Referring to FIG. 7, the semiconductor device 6 according to the sixth exemplary embodiment in accordance with principles of inventive concepts may include a plurality of capacitor groups 41 and a plurality of protection diodes 31. Each of the capacitor groups 41 may include a plurality of capacitors 1. At least one capacitor 1 may be placed in each capacitor group 41. Each capacitor 1 may be at least one of the above-described semiconductor devices 1 through 4 according to the first through fourth embodiments in accordance with principles of inventive concepts.
In an exemplary embodiment in accordance with principles of inventive concepts, a semiconductor device may be fabricated using a plasma process such as a physical vapor deposition (PVD) process or a sputtering process, for example. In such a process, charges (positive charges, negative charges) generated during the plasma process may be accumulated in the semiconductor device, and the charges may cause various defects. However, the protection diodes 31 can discharge the accumulated charges, thereby reducing the probability of defects caused by accumulated charges.
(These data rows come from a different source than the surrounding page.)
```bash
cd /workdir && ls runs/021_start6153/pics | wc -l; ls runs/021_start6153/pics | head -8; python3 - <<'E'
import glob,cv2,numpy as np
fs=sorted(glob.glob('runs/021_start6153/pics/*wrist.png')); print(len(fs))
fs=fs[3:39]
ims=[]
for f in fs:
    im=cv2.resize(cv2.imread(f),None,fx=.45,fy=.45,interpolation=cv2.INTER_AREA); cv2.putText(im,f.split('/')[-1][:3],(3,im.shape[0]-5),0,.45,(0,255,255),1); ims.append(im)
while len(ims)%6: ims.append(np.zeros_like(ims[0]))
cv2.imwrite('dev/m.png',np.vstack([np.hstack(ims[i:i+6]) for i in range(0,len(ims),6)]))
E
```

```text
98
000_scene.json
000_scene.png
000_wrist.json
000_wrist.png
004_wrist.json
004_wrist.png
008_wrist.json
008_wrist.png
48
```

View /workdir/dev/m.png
In an exemplary embodiment in accordance with principles of inventive concepts, one protection diode 31 may be provided for each capacitor group 41 (that is, for every predetermined number of capacitors 1) to rapidly discharge accumulated charges that may affect the capacitors 1, for example.
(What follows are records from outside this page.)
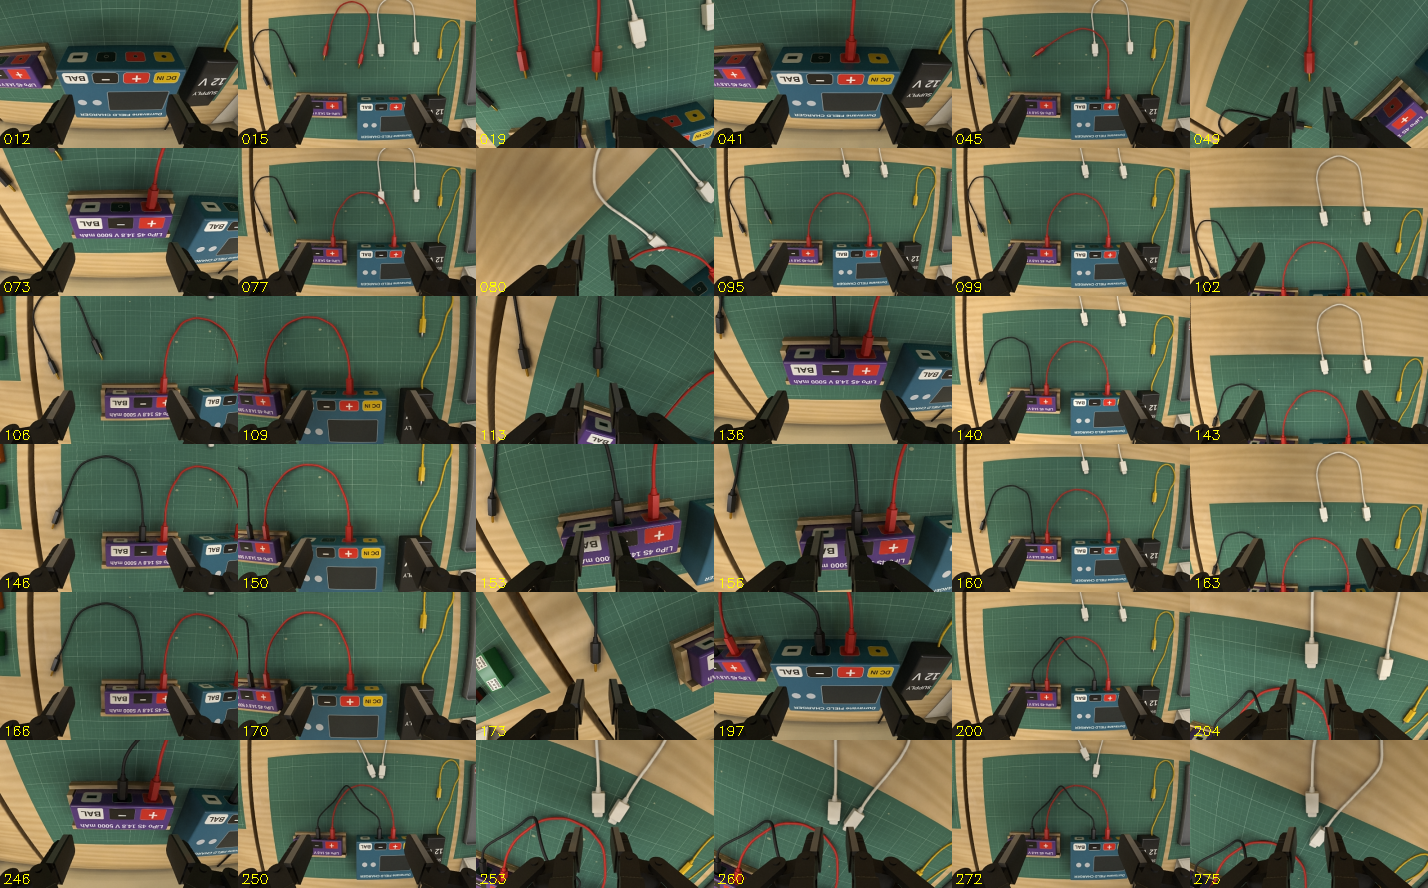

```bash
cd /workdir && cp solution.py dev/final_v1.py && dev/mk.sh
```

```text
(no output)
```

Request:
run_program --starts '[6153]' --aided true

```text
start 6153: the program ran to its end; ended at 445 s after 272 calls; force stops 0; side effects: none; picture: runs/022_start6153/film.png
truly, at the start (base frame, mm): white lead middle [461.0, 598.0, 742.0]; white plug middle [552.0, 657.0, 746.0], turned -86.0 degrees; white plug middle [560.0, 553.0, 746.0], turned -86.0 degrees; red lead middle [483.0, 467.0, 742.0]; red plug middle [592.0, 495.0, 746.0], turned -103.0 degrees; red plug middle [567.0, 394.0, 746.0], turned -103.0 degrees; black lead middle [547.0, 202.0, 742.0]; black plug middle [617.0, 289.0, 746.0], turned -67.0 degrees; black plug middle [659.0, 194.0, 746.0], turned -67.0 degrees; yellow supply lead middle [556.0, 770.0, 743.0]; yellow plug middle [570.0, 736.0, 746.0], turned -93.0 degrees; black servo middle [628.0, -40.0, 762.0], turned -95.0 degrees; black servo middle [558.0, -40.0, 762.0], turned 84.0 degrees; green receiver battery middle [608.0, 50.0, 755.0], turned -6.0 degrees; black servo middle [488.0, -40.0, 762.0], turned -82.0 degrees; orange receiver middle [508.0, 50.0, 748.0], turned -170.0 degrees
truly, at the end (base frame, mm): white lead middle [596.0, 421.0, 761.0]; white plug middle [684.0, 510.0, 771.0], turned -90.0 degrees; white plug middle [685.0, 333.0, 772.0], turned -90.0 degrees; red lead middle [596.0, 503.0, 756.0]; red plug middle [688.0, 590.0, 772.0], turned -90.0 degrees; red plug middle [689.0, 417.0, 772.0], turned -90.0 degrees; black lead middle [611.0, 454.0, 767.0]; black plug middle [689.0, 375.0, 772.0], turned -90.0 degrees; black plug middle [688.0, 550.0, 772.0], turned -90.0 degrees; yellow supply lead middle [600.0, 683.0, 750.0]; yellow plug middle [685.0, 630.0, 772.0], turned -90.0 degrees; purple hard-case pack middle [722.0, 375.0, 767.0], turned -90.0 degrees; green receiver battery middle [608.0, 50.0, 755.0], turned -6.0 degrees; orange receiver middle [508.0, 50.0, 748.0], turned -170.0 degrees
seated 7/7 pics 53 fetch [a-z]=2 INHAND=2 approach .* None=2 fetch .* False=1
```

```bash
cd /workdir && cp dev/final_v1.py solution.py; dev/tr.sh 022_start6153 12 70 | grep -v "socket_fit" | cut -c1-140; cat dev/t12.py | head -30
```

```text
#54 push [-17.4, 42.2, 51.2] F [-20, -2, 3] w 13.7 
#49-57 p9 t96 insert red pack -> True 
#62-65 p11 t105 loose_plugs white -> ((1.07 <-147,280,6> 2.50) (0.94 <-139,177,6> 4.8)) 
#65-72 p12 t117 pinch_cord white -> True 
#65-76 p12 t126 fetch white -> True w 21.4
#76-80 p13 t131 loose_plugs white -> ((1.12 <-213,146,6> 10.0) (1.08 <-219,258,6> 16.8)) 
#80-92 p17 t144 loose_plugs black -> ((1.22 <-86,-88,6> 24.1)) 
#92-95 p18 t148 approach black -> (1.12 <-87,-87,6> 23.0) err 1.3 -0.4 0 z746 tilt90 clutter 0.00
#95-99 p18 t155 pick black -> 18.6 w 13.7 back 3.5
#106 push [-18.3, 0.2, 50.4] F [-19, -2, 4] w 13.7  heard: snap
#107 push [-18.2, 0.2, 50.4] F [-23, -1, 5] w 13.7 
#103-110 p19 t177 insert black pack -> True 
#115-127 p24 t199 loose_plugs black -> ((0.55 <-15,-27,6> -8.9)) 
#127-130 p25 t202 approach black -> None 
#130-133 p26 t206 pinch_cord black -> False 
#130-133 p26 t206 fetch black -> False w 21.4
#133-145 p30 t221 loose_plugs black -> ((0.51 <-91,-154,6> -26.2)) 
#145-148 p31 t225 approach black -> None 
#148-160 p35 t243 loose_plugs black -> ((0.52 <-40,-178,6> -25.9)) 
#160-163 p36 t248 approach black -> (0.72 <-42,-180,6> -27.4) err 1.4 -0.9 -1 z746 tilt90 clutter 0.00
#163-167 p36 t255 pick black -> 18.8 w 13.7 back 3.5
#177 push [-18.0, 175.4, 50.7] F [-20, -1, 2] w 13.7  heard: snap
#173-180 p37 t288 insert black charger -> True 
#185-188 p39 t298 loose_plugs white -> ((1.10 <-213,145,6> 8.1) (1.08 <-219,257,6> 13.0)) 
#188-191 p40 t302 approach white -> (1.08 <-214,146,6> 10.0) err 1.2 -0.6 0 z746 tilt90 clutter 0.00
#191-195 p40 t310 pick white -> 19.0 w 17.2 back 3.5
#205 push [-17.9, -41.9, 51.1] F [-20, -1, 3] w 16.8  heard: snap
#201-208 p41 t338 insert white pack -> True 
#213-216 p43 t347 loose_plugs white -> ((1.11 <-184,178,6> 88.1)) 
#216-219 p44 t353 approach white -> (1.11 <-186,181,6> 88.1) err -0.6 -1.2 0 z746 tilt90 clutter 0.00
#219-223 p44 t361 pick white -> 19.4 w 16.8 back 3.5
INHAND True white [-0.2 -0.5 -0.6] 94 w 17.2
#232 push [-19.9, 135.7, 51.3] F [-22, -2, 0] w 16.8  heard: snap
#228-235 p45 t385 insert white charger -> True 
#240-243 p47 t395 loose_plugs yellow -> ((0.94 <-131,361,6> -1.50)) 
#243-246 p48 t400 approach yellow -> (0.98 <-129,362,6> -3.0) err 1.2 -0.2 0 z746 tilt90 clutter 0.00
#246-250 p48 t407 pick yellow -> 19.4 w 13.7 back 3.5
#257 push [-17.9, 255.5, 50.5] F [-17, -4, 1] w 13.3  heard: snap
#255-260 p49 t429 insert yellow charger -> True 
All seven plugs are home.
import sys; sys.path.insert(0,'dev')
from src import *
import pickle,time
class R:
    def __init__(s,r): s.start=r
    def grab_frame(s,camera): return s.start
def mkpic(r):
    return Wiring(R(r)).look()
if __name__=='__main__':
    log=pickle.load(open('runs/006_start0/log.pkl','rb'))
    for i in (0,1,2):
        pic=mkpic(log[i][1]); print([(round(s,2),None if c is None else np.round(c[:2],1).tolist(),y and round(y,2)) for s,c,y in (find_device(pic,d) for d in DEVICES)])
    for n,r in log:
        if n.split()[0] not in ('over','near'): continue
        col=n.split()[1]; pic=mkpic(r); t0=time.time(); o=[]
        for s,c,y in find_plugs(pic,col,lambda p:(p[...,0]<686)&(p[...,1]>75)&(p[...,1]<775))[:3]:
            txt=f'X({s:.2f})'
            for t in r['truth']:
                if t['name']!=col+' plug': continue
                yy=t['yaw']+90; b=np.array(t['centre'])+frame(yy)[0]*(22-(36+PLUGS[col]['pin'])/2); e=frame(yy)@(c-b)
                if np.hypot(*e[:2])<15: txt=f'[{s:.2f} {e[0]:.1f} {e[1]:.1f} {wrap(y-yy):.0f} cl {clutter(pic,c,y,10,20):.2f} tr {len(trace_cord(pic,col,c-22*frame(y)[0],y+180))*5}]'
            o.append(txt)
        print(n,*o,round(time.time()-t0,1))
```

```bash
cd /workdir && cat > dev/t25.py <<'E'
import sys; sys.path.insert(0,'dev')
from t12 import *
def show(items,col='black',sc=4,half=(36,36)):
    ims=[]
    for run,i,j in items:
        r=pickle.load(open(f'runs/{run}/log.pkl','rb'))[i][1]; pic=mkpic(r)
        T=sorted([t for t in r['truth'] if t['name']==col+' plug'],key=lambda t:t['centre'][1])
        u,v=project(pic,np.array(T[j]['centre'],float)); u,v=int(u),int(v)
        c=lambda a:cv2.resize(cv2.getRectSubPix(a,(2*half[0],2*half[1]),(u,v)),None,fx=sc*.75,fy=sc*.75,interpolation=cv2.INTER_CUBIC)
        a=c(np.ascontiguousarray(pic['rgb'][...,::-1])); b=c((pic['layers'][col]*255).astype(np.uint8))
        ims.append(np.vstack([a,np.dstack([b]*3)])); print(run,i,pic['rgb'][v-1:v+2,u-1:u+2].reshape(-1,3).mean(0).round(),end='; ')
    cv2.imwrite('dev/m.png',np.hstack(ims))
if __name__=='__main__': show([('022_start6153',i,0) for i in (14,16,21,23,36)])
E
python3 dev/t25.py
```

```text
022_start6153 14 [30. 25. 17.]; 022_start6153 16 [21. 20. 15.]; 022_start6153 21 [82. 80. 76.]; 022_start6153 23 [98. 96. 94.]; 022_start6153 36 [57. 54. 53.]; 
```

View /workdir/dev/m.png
In an illustrated exemplary embodiment in accordance with principles of inventive concepts, one protection diode 31 is provided for every two capacitors 1 and the capacitors 1 may be connected in parallel, but inventive concepts are not limited thereto.
Referring to FIG. 8, the capacitors 1 may be arranged adjacent to each other in a first direction DR1.
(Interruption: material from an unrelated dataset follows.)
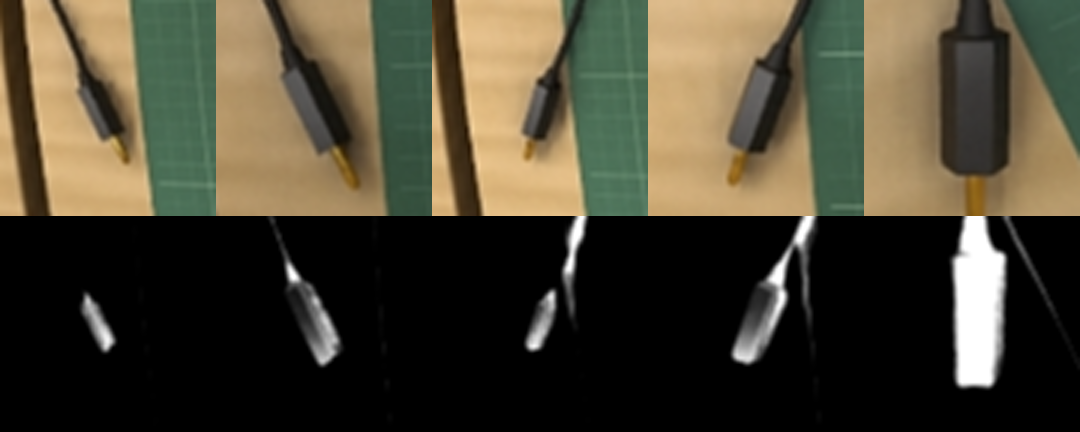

In an exemplary embodiment in accordance with principles of inventive concepts, capacitor 1 includes an active region 110 defined by an element isolation region 118, a first well 112 formed in the active region 110, and a conductive layer 120 formed on the active region 110. A first insulating film 132 and a second insulating film 130 may be used as a capacitor insulating film. The first insulating film 132 may be formed between the first well 112 and the conductive layer 120, and the second insulating film 130 may be formed between the first well 112 and the conductive layer 120 and on at least part of a boundary between the element isolation region 118 and the active region 110. A plurality of first contacts 180 may be formed on the conductive layer 120. A plurality of second contacts 190 may be formed on the active region 110 (that is, on the first well 112) to be electrically connected to the first well 112.
In an exemplary embodiment in accordance with principles of inventive concepts, each protection diode 31 may include a well 612 of a first conductivity type and a junction region 165 of the first conductivity type. In FIG. 9, the p-type well 612 and the p+ junction 615 are illustrated as an example, but inventive concepts are not limited thereto. Each protection diode 31 may also include an n+ junction region within an n-type well, for example.
A plurality of capacitors 1 and at least one protection diode 31 may be formed on the same substrate 100, for example.
A first metal line 620 may connect the first contacts 180 to each other and may include a first part 620 a extending in the first direction DR1 and second parts 620 b branching from the first part 620 a in a second direction DR2.
The second metal line 630 may connect the second contacts 190 to each other and may include a third part 630 a extending in the first direction DR1 and fourth parts 630 b branching from the third part 630 a in the second direction DR2.
The capacitors 1 may be connected in parallel to each other by the first metal line 620 and the second metal line 630, for example.
In the exemplary embodiment of FIG. 9, a multilayer of metal lines MTL1 through MTL4 may be stacked sequentially on the capacitors 1 and the protection diodes 31.
The first metal line 620 may be the metal line MTL1 at a first level among the multilayer of the metal lines MTL1 through MTL4. The second metal line 630 may also be the metal line MTL1 at the first level, for example.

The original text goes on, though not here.